Quien está enfermo, pero se esmera por mantenerse activo, retrasa el proceso de deterioro.
Se habla de neuro-rehabilitación. La meta es preservar las capacidades mentales para conservar un apropiado nivel de autonomía funcional en la vida cotidiana.
En un estudio, publicado en la revista ‘Neurology’, se consideró a un grupo de más de cuarenta enfermos. Su media de edad era de 45 años y hacía más de una década que estaban enfermos.
Se valoró el nivel de atrofia cerebral, mediante un registro de resonancia magnética, y se aplicó un programa de enriquecimiento cognitivo basado en la lectura.
Los resultados revelaron que quienes eran más activos puntuaban mejor en tests de aprendizaje y memoria. Esto sucedía incluso cuando la atrofia objetiva de sus cerebros fuese mayor que la de quienes tenían un estilo de vida pasivo.

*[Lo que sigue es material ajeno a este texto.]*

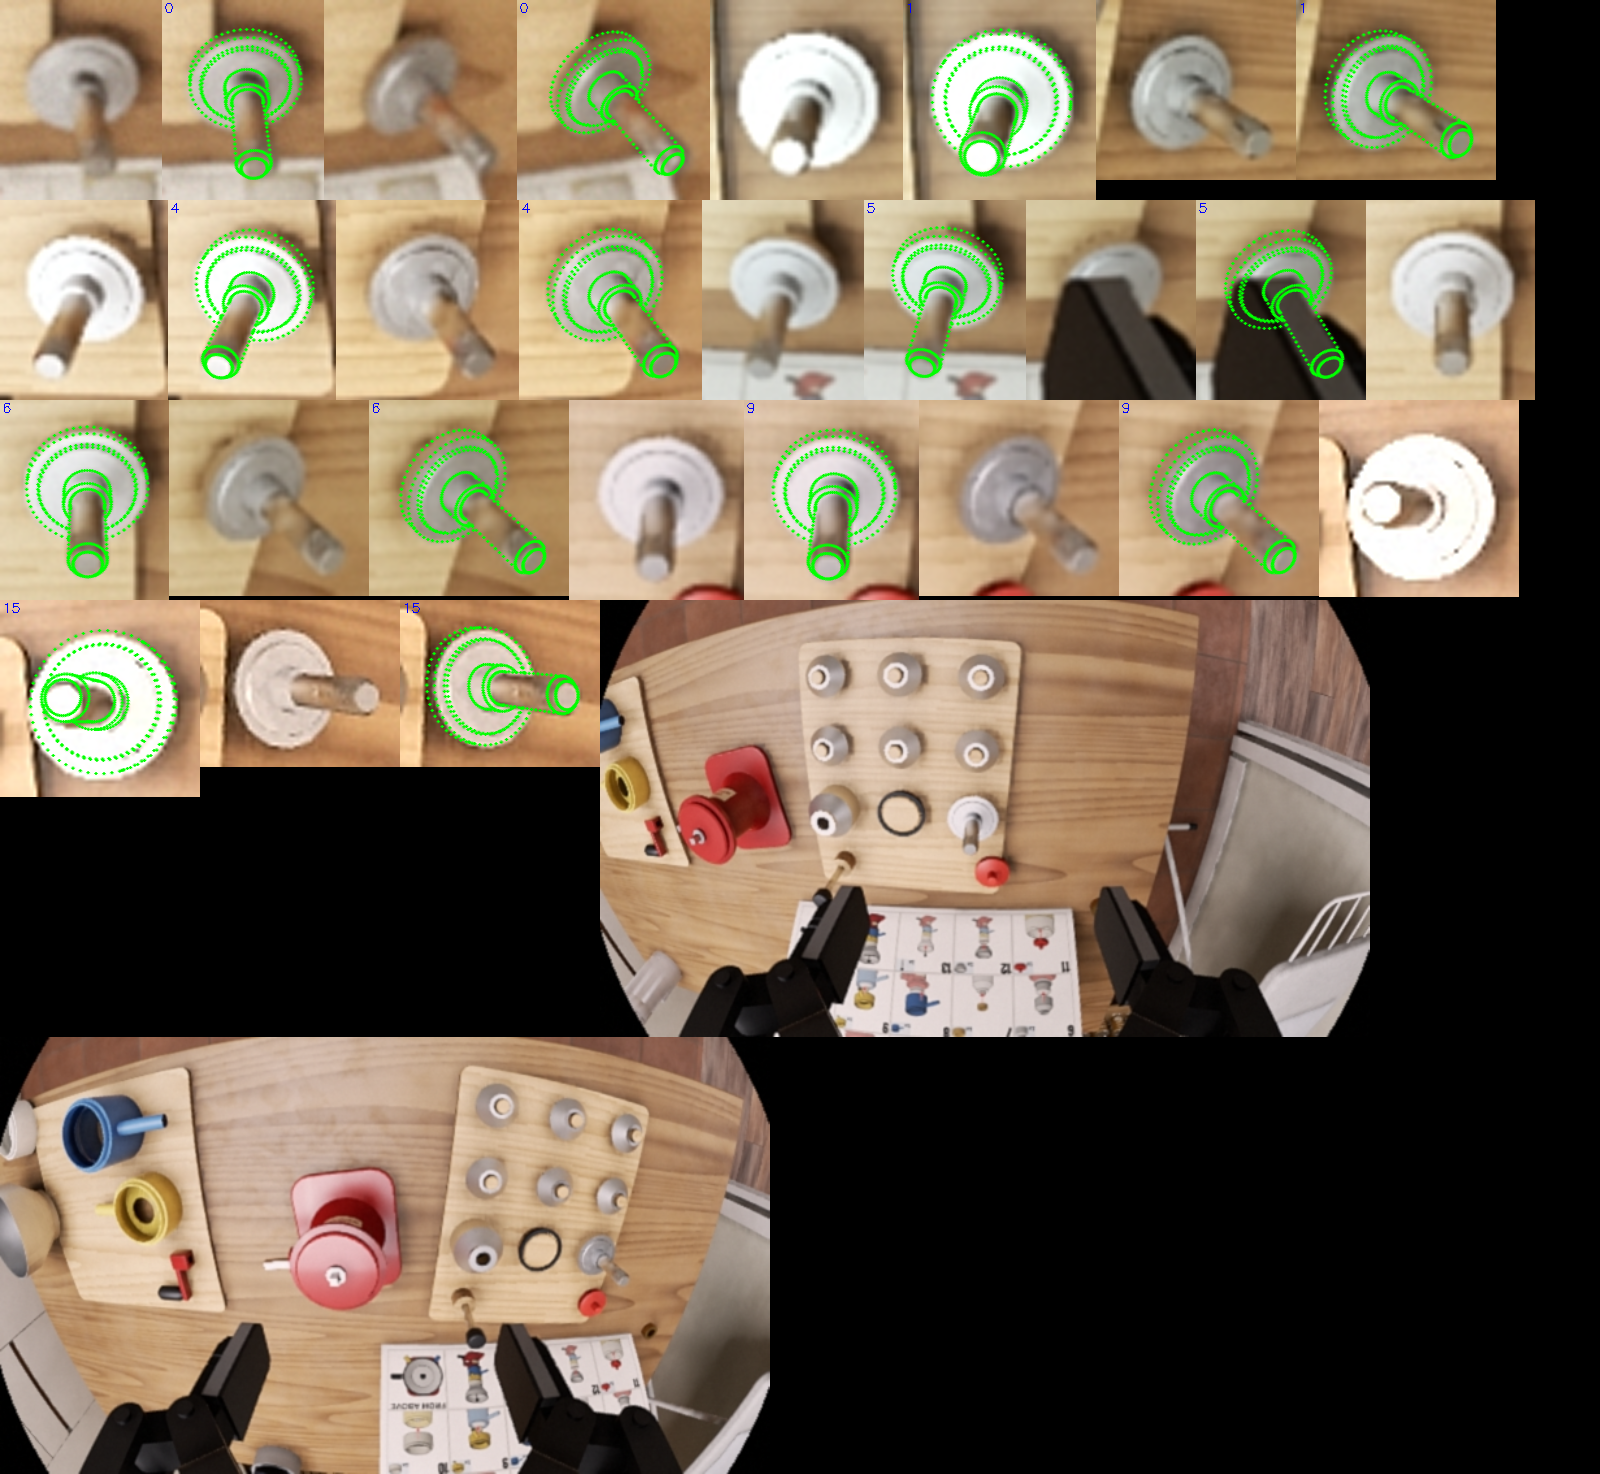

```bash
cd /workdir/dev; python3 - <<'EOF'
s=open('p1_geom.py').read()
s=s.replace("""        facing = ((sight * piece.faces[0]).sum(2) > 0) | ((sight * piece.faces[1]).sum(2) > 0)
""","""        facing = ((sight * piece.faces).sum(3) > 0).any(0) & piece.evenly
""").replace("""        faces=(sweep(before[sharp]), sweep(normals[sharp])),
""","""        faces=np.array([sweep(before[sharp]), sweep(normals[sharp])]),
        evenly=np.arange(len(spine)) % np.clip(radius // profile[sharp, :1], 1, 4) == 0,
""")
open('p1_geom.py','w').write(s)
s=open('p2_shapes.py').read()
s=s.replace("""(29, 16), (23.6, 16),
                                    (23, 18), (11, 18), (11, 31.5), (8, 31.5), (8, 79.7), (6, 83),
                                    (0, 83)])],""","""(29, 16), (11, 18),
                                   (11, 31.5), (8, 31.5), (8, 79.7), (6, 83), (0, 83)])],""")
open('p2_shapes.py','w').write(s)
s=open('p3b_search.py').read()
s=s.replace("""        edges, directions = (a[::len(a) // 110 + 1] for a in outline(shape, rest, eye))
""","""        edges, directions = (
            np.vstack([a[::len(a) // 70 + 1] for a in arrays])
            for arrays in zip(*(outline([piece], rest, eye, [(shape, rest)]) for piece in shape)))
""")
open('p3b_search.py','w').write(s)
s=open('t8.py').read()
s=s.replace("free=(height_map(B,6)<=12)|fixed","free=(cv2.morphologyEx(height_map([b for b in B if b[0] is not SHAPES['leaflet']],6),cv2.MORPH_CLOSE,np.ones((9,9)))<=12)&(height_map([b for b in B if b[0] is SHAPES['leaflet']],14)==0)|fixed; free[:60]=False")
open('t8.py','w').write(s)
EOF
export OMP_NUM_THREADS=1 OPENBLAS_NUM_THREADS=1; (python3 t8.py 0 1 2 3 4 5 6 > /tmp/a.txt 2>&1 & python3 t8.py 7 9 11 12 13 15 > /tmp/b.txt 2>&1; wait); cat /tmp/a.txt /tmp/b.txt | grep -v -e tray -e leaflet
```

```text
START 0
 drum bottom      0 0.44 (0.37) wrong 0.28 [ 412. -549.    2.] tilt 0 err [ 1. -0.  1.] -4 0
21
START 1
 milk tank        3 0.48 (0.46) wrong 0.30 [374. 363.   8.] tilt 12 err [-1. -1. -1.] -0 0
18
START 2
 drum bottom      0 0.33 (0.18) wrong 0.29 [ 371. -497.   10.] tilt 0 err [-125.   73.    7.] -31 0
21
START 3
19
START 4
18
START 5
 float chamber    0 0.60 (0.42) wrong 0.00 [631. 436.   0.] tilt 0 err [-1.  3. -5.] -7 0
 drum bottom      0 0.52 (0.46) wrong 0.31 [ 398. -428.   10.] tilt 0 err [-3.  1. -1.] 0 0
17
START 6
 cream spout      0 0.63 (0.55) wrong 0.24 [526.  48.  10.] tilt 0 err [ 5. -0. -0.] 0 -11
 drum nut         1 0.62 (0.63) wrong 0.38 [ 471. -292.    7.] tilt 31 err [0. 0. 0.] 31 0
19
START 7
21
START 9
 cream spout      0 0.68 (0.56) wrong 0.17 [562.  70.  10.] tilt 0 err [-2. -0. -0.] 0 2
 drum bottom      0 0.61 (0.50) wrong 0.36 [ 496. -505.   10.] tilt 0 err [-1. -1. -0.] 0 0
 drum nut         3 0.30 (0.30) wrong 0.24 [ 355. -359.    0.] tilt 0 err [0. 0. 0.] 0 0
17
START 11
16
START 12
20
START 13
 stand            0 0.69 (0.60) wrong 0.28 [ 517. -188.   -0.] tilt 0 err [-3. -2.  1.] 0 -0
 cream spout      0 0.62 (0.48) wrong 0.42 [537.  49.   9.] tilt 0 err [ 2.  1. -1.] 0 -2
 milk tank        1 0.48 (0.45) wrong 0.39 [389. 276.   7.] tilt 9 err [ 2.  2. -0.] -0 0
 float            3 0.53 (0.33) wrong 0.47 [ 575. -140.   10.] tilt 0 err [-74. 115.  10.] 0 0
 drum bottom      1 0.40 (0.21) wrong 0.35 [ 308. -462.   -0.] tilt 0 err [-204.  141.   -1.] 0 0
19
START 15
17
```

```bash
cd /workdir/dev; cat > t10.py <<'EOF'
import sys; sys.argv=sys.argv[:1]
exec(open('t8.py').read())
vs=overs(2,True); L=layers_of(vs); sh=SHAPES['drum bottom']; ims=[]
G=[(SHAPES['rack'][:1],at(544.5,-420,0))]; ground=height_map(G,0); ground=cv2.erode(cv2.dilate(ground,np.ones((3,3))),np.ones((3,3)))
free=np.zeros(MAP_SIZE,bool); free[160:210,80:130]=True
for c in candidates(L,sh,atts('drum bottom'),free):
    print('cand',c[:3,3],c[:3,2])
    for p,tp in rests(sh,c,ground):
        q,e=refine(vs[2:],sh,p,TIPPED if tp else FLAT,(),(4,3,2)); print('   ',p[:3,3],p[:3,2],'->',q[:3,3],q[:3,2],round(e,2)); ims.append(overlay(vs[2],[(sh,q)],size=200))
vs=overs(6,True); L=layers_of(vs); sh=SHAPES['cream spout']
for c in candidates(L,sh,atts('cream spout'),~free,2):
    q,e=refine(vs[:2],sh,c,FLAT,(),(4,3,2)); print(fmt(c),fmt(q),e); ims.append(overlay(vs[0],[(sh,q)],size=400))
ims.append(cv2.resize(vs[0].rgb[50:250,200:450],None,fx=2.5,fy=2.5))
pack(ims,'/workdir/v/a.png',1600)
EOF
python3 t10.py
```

Las personas con mayor nivel educativo, con una más alta capacidad intelectual y que hacen regularmente ejercicio, poseen una mayor ‘reserva cognitiva’, y, por tanto, toleran mejor la atrofia cerebral.
El mensaje de esta clase de estudios es que mantenerse activo resulta crucial. Sin embargo, la pregunta relevante es ¿quién se mantiene activo? Los programas de estimulación duran lo que duran, pero, a medio plazo, es la propia persona la que debe actuar de modo autónomo.
Sería necesario controlar quién preserva los hábitos adquiridos durante el programa de enriquecimiento y quién no lo hace. Por los datos epidemiológicos disponibles, se puede sospechar que quienes son más capaces intelectualmente se beneficiarán desproporcionadamente de las consignas de los programas. Si es así (y es posible que no lo sea) los menos capaces estarán en desventaja. Y si así es, los programas deberían adaptarse a esa variabilidad para corregir la desventaja de los menos capaces.